Poi, indietreggiò ancora di più e Dante comprese cosa avrebbe fatto. Si sarebbe gettato nell'abisso, sigillando per sempre quella porta fra i due mondi.
No, non l'avrebbe permesso.
Avrebbe cambiato il destino. Stavolta ci sarebbe riuscito. L'acchiappademoni non riuscì a giustificare l'impiego di queste ultime parole: era come se avesse già vissuto tutto questo, come se fosse riuscito a dare una sbirciata nell'invisibile disegno di Dio.
A muovere le sue gambe stanche, a far scattare le sue braccia pronte ad afferrare l'anima in pena del fratello non fu lui, sebbene in futuro lo avrebbero sempre convinto del contrario. Fu come un fuoco, che gli invase dapprima il cuore e poi tutto il resto del corpo.
E questa è la storia di come Dante afferrò il fratello gemello sul bordo di quel nero precipizio, di quel tetro abisso al volo. Vergil lo guardò con gli occhi sbarrati, incredulo.
Che diavolo stava succedendo?
Nessuno dei due riuscì a dare una risposta a quest'interrogativo e Dante non perse tempo nel tentativo: una volta afferrata la mano destra di Vergil, lo issò sulla terraferma, mentre avanti a loro la fauce dell'Inferno di spalancava vorace.
Si guardarono negli occhi come non si guardavano da tempo.

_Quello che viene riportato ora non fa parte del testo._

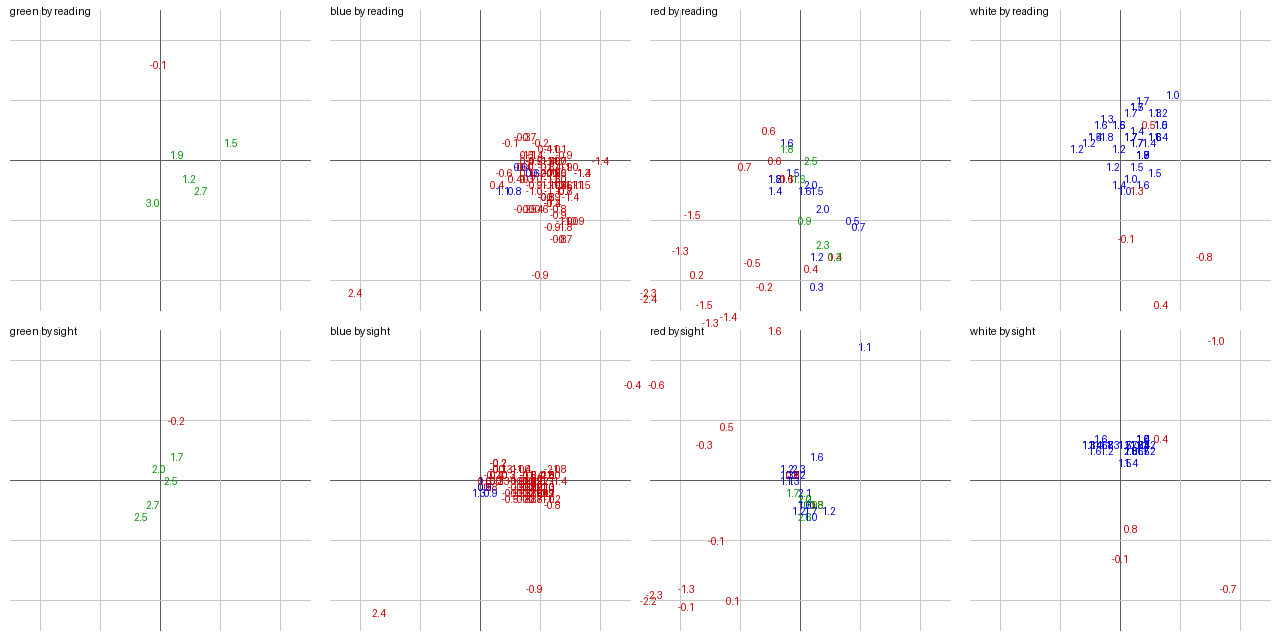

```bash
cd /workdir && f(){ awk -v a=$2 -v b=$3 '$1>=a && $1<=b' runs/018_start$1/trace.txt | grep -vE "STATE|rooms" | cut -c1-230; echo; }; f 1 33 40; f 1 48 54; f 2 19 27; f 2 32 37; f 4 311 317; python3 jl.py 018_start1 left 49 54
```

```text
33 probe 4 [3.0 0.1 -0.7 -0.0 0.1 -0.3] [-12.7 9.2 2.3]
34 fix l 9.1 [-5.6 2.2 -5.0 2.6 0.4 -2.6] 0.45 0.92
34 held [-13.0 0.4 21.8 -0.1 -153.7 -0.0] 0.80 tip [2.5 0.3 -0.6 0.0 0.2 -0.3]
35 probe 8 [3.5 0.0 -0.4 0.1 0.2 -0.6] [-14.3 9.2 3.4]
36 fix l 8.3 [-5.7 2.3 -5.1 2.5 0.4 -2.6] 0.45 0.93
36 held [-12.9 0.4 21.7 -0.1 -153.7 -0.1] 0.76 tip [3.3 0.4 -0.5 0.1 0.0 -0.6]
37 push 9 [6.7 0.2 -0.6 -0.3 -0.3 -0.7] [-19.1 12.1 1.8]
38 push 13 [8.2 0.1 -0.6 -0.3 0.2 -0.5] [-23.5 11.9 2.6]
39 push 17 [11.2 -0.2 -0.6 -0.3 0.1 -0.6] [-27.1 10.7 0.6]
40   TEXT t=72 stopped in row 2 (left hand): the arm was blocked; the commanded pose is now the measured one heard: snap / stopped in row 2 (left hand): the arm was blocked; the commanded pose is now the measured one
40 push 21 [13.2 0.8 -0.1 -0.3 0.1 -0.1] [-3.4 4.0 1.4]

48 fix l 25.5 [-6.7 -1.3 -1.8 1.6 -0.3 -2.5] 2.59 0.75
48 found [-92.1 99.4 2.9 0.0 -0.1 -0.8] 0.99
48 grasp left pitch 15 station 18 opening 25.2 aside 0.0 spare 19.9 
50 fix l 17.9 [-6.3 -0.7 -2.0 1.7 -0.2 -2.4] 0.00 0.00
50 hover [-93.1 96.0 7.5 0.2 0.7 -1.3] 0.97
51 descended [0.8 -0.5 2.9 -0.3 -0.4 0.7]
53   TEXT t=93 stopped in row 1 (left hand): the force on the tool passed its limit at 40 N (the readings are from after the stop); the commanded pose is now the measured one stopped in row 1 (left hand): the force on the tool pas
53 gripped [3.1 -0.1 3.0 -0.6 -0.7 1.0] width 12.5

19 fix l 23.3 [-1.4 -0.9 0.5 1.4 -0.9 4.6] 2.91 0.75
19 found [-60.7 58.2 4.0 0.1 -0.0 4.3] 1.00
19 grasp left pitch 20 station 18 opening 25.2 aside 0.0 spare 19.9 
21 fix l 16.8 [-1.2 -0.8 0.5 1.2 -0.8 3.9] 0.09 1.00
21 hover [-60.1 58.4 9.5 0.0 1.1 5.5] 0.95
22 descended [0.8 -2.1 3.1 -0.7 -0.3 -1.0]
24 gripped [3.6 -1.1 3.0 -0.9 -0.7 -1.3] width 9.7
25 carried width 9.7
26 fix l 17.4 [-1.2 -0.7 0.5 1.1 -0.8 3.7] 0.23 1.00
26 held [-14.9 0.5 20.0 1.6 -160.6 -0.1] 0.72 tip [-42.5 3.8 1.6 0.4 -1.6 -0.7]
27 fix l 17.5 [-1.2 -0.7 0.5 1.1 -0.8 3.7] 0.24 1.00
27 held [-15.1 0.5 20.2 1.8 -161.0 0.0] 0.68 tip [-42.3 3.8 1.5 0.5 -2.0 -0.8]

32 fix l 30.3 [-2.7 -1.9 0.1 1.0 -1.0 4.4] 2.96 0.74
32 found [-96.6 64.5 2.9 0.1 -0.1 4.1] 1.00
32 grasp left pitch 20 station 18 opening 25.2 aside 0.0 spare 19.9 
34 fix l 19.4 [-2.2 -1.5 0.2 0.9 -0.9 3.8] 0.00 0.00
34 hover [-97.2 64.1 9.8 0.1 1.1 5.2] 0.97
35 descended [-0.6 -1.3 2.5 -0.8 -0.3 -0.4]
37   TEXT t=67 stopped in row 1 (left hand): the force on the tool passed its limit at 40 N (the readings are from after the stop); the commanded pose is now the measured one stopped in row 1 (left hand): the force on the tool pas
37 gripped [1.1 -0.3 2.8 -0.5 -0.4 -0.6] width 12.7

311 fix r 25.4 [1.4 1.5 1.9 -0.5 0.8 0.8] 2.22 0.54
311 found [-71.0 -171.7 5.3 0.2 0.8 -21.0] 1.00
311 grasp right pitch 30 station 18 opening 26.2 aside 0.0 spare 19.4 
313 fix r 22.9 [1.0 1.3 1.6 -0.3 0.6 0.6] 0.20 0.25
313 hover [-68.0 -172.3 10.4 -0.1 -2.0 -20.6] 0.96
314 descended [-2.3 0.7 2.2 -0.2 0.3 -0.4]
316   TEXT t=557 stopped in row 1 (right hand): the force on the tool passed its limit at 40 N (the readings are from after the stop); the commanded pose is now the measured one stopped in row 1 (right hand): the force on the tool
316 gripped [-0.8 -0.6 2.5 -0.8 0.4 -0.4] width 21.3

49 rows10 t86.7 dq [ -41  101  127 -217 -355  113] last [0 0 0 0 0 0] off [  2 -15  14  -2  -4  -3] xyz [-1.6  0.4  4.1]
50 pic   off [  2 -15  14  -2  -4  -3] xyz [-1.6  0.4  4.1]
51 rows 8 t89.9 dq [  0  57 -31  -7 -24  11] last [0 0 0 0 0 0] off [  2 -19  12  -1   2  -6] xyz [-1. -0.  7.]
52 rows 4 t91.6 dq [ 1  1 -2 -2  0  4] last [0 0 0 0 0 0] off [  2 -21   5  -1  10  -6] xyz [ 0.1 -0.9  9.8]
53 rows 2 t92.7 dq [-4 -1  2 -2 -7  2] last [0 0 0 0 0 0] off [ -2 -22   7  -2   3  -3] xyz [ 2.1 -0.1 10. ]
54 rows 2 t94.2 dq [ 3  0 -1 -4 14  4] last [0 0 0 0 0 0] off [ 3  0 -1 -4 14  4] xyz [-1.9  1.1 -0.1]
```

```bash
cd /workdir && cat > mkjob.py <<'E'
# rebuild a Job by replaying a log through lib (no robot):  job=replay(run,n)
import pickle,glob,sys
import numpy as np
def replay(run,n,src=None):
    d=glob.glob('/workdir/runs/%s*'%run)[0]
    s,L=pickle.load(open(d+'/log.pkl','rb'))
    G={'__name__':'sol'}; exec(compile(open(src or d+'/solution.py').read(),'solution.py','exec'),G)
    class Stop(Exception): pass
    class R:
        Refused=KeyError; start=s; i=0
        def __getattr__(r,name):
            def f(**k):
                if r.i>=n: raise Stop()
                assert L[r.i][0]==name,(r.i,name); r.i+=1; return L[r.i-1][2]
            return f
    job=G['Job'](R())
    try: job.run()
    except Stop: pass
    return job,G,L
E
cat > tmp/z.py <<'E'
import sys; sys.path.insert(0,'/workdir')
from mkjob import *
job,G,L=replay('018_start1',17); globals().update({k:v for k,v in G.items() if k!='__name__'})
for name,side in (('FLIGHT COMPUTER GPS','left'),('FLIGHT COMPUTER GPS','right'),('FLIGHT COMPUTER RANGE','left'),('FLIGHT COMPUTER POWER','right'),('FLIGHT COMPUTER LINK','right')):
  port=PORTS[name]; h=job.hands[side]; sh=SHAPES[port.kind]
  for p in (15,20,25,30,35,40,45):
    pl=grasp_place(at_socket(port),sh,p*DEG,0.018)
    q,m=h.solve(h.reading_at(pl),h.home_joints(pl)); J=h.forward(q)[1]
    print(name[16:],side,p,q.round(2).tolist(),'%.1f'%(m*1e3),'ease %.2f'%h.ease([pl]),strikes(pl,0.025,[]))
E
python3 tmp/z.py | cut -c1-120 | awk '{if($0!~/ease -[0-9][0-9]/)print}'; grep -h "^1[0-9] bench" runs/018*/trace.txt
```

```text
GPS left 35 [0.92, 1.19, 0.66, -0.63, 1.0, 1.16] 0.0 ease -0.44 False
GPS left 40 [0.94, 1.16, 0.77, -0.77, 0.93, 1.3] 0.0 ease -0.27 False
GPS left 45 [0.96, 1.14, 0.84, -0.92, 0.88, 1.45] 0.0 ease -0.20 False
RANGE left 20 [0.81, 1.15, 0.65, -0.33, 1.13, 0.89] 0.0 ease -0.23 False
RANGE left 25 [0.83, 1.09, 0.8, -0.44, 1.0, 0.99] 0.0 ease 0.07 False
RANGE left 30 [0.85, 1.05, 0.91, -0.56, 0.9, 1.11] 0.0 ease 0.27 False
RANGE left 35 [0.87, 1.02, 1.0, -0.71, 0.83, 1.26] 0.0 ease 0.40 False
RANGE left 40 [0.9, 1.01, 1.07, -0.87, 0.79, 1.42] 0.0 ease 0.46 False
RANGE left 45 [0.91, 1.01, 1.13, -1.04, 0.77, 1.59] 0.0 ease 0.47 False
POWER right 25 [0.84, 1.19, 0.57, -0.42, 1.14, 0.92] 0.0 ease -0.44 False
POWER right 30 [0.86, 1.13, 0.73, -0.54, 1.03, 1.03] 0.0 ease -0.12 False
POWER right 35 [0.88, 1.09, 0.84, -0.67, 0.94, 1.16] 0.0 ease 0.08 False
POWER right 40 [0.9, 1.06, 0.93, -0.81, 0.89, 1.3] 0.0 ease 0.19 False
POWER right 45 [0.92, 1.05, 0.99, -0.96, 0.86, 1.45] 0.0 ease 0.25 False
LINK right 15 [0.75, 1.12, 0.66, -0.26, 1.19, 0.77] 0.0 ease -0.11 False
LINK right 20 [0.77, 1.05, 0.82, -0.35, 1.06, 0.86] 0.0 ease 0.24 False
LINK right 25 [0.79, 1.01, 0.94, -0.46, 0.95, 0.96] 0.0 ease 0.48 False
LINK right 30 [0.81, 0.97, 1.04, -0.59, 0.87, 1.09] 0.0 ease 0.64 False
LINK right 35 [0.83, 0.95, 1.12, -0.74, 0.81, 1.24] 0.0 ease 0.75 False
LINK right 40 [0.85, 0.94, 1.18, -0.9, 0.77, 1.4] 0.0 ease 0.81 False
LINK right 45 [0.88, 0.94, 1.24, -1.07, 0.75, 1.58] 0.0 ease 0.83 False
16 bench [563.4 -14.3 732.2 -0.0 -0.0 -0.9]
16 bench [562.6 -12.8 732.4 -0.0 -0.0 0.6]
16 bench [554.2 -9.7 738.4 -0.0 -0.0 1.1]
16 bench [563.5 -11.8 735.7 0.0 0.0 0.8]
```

Dal giorno in cui era morta Eva.
- Come ci sei riuscito? - sussurrò Vergil, stupefatto. Un presentimento lo assaliva, lo stesso senso di predestinazione che prima gli aveva invaso il cuore. Ma durò poco e in qualche secondo scomparve, lasciando dietro di sé solo un vuoto riempibile con la possibilità di un'altra vita, di un nuovo inizio...
- Andiamocene da qui, prima che sia troppo tardi - disse Dante, sorridente - e domani sarà un altro giorno. -
Oh, sì.
Questa è la storia di come Dante l'acchiappademoni, in un altro mondo e in un altro tempo, piegò il destino con la sua stessa forza e si ribellò alla volontà del cielo, salvando lui e suo fratello Vergil.
E chissà che quel mondo non sia addirittura migliore degli altri, non è vero?
La Porta dell'Inferno si richiuse alle loro spalle, mentre un'incredula Lady osservava i due figli di Sparda avanzare a passo lento verso di lei, l'uno sorretto dalla spalla dell'altro. E in quel preciso istante pensò che la forza del destino impallidisce davanti a quella dell'amore.
Ma questa, questa è soltanto un'altra storia.